The genetic architecture of the epilepsies, as told by 8,500 gene panels

Epilepsy gene panel. Testing for genetic causes in human epilepsy is typically performed using gene panels. In contrast to our research-based exome studies in an academic setting, much of the gene panel testing is performed through commercial laboratories and much of the existing data is usually inaccessible to the scientific community. In a recent publication in Epilepsia, a large US-based diagnostic laboratory reports on some of their existing data on epilepsy gene panels by reporting the results of more than 8500 epilepsy gene panels – a cohort size that is more than five times larger than any prior exome or gene panel study in the epilepsy field. I was asked to write an editorial on this publication, and I also wanted summarize on our blog three key messages that you can take away from this study.

Distribution of genes. Distribution of pathogenic/likely pathogenic variants in > 8,500 gene panels. Four genes (SCN1A, KCNQ2, CDKL5, SCN2A) account for 50% of all pathogenic/likely pathogenic variants and SCN1A alone accounts for almost one fourth of all variants. 80% of the identified variant belong to only 13 gene, including SCN1A, KCNQ2, CDKL5, SCN2A, PCDH19, STXBP1, PRRT2, SLC2A1, MECP2, SCN8A, UBE3A, TSC2, and GABRG2.

Summary.The study by Lindy and collaborators looks at the diagnostic results in 8565 patients with epilepsy and neurodevelopmental disorders who were tested via a gene panel of 70 genes for epilepsies and related neurodevelopmental disorders. The authors find pathogenic or likely pathogenic variants in roughly 15% patients and identify SCN1A and KCNQ2  as the most common genes. Of the 70 genes tested, only 22 genes had a high yield of positive findings, while 16 genes did not show a single positive finding. Here are three key messages of this publication.

1 – The diagnostic yield of panel testing is 15%
With a rate of pathogenic/likely pathogenic variants of 15%, the study by Lindy and collaborators lands within the lower range of what has been previously reported. While the authors comment on the fact that their cohort was unselected, the size of the cohort speaks for itself and represents somewhat of a landmark that puts other studies into perspective. 15% is a solid estimate for gene panel studies and everything above this estimate is either due to selected cohorts or the use of other testing options.

2 – Major genes
The distribution of pathogenic and likely pathogenic variants across the 70 genes tested in the study by Lindy and collaborators looks like a Pareto distribution (80/20). More than 80% of all variant are explained by the top 20% genes. SCN1A alone almost accounts for one fourth of all pathogenic/likely pathogenic variants; the top four genes (SCN1AKCNQ2, CDKL5, SCN2A) account for a little more than 50% of all variants. A small 25-gene panel would have captured more than 90% of all variants, accounting for a diagnostic yield of 14% in the larger cohort. This observation argues for the use of smaller gene panels as a first-tier screening given that a good amount of the genetic diagnoses that will be found by a panel within a limited number of genes.

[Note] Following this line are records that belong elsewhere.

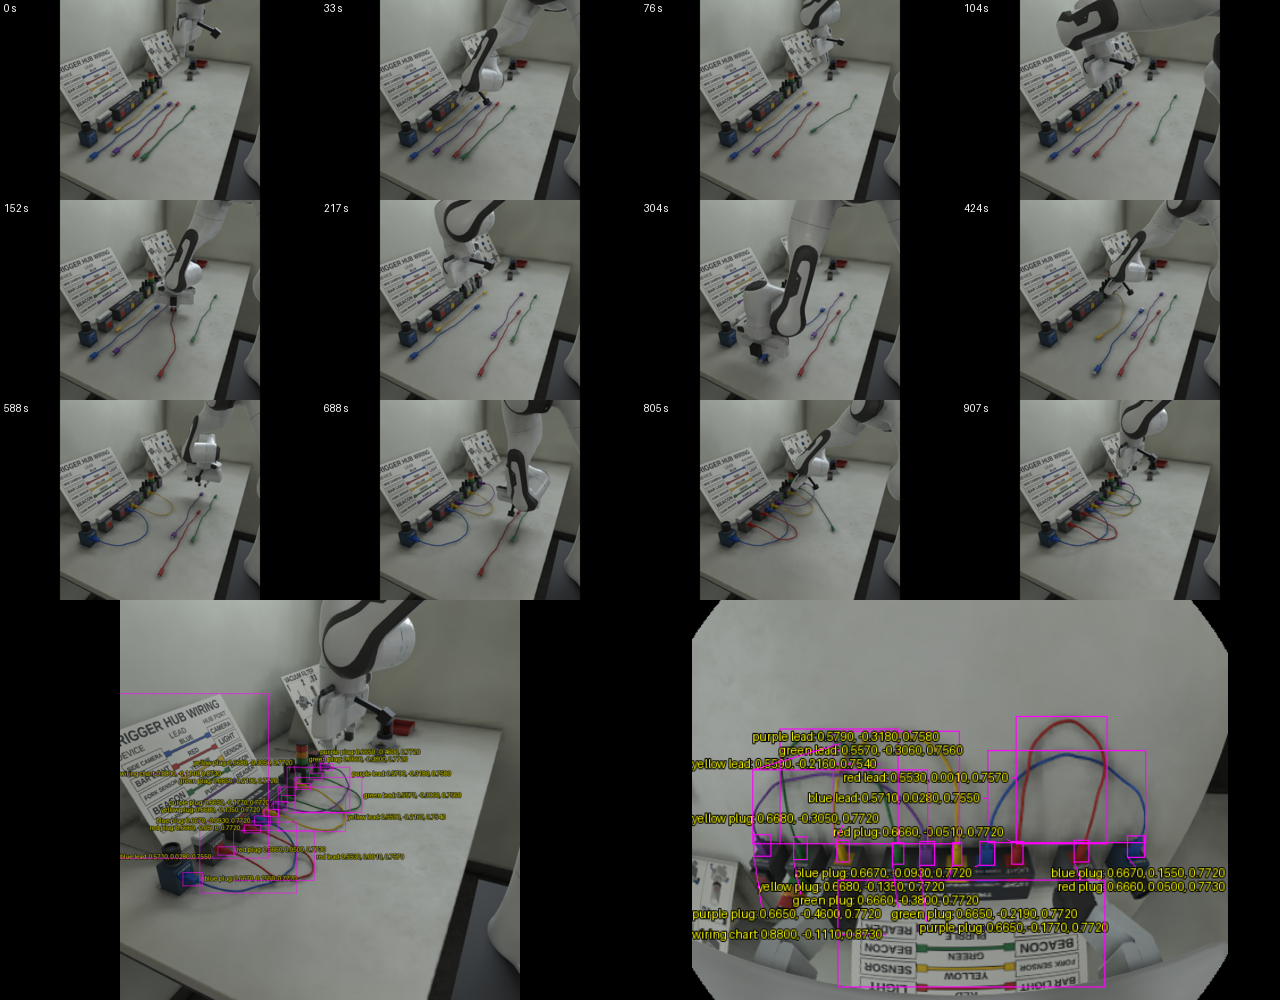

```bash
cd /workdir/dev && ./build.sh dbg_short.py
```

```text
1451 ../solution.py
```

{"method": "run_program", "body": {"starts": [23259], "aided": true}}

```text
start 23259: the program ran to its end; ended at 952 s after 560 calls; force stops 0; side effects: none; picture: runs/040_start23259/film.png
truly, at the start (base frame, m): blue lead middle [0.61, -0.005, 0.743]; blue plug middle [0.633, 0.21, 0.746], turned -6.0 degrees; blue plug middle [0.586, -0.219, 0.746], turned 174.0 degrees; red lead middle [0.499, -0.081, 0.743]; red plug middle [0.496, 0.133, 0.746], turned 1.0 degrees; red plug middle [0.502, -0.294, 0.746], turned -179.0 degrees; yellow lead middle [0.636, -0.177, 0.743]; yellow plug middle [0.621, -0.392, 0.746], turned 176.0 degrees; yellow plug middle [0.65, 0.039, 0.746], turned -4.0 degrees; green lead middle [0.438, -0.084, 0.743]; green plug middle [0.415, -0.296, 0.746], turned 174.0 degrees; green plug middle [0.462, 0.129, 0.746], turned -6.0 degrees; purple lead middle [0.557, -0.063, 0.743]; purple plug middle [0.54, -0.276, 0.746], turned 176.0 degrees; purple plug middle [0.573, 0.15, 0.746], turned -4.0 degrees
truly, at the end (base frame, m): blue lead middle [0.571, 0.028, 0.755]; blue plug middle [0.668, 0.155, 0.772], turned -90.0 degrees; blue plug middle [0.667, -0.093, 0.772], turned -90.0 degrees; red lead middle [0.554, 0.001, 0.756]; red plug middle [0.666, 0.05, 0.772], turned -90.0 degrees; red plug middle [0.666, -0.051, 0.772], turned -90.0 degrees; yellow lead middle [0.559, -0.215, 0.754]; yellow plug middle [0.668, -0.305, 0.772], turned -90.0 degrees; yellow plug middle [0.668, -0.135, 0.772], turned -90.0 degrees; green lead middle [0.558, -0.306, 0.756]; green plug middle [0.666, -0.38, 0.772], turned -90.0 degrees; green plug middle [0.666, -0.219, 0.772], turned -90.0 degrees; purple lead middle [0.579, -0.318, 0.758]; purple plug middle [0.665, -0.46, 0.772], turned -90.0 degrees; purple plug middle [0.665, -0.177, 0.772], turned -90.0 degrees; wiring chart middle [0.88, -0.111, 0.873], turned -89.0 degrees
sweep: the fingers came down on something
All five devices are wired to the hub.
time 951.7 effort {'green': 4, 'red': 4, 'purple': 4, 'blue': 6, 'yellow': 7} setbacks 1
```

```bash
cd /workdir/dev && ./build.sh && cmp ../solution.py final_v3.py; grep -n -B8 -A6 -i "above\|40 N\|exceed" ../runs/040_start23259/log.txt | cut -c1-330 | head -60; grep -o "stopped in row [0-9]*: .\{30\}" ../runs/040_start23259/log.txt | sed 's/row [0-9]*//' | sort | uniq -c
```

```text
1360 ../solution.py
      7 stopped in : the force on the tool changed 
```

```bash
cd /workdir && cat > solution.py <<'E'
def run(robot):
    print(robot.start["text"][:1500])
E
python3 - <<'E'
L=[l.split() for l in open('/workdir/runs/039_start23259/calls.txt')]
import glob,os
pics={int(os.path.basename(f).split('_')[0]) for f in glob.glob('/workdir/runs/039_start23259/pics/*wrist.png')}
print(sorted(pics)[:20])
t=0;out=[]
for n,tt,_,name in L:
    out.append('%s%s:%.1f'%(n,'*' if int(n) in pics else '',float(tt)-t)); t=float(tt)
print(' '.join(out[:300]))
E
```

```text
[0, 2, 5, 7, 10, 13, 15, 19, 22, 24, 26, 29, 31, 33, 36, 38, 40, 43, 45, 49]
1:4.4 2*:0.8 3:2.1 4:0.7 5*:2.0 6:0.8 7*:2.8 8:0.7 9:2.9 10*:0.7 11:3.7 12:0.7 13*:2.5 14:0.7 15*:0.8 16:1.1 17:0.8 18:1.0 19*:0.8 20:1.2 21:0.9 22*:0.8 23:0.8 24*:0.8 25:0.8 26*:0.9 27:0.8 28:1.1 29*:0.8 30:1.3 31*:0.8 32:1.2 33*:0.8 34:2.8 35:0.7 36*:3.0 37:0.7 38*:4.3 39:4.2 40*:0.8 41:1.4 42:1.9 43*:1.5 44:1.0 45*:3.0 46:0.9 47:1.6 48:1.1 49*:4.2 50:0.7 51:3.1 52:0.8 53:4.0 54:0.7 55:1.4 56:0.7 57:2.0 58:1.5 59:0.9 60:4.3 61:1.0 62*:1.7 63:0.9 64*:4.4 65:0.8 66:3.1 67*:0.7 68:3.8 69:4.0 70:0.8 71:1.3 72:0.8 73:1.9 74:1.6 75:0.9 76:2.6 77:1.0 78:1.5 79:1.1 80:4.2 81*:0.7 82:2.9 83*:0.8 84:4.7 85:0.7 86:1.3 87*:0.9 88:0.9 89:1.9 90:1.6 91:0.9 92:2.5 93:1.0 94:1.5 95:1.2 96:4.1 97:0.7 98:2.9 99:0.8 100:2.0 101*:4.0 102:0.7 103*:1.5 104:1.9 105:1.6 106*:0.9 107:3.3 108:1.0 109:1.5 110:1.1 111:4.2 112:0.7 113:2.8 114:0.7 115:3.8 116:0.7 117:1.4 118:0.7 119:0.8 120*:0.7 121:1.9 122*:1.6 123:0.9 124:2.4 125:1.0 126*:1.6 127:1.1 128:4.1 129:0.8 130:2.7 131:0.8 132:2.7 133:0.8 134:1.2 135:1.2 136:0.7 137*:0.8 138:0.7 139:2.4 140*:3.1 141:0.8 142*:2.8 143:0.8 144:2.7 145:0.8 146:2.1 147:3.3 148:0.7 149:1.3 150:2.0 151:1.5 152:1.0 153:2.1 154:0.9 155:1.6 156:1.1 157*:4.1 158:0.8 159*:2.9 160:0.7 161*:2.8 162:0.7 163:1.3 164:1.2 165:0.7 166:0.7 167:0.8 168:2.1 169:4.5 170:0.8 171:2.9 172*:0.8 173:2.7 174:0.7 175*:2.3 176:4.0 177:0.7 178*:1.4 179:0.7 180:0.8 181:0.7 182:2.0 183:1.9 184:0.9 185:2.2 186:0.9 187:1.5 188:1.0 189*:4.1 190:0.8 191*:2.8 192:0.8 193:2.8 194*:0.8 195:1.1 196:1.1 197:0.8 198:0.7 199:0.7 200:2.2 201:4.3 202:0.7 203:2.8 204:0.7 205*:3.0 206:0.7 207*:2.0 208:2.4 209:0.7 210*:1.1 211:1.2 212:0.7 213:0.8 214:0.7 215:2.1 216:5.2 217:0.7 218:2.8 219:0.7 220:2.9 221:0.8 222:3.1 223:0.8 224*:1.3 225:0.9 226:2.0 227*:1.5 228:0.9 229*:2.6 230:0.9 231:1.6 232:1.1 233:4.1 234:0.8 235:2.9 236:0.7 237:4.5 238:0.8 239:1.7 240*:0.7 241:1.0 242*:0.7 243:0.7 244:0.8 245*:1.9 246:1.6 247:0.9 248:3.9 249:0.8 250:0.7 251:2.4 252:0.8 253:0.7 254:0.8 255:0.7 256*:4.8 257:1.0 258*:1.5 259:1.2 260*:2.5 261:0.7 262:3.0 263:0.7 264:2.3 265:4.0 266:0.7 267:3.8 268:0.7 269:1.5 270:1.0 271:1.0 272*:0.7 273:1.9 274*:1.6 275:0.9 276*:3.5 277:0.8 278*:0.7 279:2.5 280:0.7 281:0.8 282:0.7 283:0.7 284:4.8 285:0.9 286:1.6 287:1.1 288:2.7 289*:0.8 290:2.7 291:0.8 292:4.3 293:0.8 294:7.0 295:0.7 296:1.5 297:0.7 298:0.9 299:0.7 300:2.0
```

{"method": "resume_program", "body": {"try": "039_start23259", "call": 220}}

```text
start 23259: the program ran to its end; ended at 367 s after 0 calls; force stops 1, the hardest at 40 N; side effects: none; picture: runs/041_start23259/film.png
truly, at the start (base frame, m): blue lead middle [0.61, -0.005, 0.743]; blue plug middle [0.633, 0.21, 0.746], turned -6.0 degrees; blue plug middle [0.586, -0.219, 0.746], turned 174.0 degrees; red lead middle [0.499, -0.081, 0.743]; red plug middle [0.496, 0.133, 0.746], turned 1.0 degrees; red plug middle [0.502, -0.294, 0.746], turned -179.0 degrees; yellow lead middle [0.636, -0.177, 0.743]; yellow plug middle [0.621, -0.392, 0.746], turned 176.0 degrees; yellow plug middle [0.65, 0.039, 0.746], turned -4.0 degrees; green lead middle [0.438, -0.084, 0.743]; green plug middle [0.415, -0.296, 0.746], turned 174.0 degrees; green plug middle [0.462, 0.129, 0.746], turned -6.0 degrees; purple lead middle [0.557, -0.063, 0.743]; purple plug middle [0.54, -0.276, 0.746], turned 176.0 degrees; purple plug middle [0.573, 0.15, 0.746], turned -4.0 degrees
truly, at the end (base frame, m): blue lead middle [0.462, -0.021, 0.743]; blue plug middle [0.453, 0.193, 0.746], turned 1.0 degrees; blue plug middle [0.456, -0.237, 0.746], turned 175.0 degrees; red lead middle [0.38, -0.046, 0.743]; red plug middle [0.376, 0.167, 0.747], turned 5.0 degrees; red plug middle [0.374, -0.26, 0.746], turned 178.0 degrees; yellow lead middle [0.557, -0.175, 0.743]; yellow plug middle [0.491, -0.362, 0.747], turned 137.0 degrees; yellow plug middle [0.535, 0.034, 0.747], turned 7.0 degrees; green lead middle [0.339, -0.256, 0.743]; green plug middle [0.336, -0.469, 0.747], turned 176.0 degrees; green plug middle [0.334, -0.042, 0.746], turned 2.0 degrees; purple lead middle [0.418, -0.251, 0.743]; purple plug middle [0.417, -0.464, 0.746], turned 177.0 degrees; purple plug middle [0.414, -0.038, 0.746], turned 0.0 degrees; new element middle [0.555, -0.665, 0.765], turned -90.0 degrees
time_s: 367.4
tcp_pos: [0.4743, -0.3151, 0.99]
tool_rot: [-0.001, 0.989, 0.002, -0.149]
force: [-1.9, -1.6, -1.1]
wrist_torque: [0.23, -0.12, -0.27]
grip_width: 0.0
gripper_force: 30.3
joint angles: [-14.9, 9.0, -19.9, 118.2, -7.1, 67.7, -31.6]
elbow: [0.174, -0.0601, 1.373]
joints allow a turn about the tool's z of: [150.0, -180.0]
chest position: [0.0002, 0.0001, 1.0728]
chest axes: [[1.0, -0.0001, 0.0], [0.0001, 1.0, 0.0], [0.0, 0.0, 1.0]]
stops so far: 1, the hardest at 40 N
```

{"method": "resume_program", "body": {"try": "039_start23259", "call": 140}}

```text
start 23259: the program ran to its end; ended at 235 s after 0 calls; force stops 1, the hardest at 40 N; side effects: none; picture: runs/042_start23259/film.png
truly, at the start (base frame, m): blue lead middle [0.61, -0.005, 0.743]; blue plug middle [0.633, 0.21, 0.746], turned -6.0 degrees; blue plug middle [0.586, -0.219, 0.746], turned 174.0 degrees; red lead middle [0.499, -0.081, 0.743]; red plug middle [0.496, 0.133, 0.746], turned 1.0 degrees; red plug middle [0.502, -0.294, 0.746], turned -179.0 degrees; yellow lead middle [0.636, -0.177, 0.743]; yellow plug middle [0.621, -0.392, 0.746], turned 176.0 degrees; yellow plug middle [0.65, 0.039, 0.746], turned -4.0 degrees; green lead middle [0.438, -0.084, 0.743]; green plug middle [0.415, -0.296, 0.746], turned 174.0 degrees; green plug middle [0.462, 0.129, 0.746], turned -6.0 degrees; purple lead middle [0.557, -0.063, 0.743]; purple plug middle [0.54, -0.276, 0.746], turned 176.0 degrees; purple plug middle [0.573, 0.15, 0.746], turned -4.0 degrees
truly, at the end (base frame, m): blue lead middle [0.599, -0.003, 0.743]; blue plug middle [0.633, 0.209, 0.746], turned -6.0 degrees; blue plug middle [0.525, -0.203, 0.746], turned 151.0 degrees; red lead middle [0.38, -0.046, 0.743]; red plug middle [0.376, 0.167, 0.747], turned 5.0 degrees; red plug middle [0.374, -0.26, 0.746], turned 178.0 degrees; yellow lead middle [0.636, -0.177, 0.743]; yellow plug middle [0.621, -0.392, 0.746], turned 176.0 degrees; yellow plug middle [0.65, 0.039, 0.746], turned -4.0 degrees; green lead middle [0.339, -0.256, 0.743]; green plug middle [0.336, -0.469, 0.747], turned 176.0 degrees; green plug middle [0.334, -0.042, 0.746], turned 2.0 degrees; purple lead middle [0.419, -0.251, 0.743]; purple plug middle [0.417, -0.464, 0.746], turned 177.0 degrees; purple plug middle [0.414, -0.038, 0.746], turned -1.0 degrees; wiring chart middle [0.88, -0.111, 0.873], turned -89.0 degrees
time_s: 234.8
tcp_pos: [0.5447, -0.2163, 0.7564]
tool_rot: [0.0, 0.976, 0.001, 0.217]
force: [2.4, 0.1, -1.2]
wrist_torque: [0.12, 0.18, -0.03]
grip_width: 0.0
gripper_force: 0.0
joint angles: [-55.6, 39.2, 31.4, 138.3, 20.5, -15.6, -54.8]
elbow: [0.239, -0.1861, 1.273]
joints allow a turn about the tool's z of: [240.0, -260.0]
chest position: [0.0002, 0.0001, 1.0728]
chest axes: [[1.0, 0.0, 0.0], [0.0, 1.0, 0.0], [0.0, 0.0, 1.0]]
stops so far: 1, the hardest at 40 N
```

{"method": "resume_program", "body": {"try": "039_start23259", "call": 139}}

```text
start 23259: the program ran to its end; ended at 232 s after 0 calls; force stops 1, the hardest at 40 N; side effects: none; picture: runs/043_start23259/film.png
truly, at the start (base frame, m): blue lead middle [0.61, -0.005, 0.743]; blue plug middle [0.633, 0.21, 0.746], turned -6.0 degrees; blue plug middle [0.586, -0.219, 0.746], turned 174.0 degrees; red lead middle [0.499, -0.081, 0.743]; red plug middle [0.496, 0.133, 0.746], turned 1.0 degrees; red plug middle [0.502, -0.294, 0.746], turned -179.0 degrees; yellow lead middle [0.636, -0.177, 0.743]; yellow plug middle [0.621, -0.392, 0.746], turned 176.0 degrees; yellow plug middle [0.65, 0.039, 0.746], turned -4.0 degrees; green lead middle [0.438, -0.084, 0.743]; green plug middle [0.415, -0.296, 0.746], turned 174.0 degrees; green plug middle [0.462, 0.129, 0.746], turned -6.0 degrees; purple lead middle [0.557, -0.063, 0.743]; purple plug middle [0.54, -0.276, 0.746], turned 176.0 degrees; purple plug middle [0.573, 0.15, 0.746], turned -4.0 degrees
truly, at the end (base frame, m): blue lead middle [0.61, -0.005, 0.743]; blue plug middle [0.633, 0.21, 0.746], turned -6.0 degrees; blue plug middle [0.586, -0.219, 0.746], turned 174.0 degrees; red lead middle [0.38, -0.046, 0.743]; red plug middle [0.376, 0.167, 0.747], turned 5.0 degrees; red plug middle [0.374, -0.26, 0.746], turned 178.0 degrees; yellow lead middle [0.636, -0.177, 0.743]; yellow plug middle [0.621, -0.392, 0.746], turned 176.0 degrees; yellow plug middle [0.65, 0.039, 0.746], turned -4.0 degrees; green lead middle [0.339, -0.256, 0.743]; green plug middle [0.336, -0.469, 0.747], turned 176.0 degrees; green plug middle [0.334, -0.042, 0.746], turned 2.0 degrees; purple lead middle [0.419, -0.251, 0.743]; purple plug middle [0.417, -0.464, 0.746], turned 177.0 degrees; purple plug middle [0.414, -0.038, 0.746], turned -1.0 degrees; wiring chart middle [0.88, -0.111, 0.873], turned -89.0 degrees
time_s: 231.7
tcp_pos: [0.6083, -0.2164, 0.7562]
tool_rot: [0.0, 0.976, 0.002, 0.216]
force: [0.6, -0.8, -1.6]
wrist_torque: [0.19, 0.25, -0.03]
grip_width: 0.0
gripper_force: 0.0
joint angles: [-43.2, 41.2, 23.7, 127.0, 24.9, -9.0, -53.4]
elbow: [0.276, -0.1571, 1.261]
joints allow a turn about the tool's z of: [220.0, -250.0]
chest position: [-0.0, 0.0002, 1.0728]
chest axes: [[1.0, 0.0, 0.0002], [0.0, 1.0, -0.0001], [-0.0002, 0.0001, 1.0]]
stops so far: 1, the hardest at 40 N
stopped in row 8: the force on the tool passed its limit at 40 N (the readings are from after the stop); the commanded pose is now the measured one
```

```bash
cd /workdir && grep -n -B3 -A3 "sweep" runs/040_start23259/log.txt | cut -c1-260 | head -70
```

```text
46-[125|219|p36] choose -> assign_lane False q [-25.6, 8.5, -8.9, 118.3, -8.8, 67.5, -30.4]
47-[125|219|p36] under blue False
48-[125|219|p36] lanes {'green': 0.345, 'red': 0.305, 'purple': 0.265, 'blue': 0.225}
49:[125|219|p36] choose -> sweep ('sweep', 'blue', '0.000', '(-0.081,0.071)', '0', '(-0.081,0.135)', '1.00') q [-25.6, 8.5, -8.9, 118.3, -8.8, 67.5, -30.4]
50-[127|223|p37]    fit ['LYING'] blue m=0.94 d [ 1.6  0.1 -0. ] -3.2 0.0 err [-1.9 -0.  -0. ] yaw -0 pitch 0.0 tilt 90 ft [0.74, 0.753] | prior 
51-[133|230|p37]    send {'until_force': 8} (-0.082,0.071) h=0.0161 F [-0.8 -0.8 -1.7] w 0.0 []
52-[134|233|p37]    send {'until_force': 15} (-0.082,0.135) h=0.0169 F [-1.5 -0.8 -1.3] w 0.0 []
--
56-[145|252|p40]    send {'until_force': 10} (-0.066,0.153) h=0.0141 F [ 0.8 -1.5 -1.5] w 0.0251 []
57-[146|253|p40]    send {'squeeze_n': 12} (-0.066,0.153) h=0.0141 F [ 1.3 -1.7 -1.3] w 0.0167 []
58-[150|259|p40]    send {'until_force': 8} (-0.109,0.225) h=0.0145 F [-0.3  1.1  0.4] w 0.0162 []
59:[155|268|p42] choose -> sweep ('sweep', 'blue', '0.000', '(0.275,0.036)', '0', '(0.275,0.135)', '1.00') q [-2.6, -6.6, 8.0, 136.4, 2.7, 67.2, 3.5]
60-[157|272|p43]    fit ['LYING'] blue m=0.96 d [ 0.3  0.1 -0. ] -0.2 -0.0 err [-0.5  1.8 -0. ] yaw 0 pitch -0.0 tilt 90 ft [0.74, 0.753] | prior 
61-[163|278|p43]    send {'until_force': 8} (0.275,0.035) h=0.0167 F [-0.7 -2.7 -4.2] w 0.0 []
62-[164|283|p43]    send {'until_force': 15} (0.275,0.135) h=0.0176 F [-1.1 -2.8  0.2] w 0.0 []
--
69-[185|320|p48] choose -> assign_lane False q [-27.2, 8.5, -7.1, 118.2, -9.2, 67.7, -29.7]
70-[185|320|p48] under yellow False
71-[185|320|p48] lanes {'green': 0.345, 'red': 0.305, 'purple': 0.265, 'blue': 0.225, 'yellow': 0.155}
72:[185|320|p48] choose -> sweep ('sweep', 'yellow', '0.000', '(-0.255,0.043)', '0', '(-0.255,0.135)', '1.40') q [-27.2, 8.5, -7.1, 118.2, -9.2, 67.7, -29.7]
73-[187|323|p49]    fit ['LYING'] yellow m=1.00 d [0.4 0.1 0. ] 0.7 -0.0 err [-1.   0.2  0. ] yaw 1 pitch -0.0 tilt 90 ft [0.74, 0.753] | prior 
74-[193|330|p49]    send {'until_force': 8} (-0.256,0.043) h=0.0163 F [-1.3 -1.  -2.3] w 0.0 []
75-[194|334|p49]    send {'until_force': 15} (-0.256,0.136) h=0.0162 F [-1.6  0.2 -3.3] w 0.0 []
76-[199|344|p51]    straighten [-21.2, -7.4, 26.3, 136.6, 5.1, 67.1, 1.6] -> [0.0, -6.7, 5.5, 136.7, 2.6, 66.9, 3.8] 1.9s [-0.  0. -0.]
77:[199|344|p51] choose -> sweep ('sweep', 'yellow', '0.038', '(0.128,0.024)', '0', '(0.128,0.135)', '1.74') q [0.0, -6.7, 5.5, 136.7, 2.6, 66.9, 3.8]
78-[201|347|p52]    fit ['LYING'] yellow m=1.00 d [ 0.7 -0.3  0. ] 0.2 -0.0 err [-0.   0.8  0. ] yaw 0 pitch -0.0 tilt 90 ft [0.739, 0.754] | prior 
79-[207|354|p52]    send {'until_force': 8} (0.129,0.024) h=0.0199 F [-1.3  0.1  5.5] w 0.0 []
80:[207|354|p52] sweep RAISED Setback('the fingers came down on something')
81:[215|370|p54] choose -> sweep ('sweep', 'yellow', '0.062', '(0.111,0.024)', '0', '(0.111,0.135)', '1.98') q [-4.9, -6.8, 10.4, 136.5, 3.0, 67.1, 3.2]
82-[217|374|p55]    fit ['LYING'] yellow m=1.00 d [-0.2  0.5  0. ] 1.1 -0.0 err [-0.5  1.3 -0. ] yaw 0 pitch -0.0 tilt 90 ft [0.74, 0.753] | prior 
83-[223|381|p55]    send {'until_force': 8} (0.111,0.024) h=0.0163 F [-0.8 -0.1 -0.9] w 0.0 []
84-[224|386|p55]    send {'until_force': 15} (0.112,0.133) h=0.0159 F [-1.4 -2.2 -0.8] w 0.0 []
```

3 – Genes without evidence
While there are genes with a very high number of variants, the study by Lindy and collaborators also identified a large number of genes without any pathogenic or likely pathogenic variant. These genes include ATP6AP2CACNB4, CHRNA2, CSTB, CTSD, DNAJC5, EFHC1, FOLR1, GATM, GOSR2, LIAS, MAGI2, NRXN1, PRICKLE1, SLC25A22, and SRPX2. In my commentary, I provided two explanations for this observation. In fact, some of these genes may be extremely rare and may be tested in patients with a clinical diagnosis through other means. This applies to the established genes for Progressive Myoclonus Epilepsies including CSTB and GOSR2. It is also important to mention that the NGS methodology used in this study does not detect the most common pathogenic variant in CSTB, a dodecamer repeat expansion. On the other hand, some of the genes without identified pathogenic/likely pathogenic may not be disease genes at all. These genes were once thought to be good candidates, but further evidence for pathogenicity has not emerged. This applies to genes such as EFHC1, MAGI2, or SRPX2. These genes will probably be removed from diagnostic panels in the near future given the lack of evidence for a disease association. Basically, these genes are not disease genes and holding on to them in an indefinite candidate status despite lack of confirmatory evidence will eventually create more harm than good.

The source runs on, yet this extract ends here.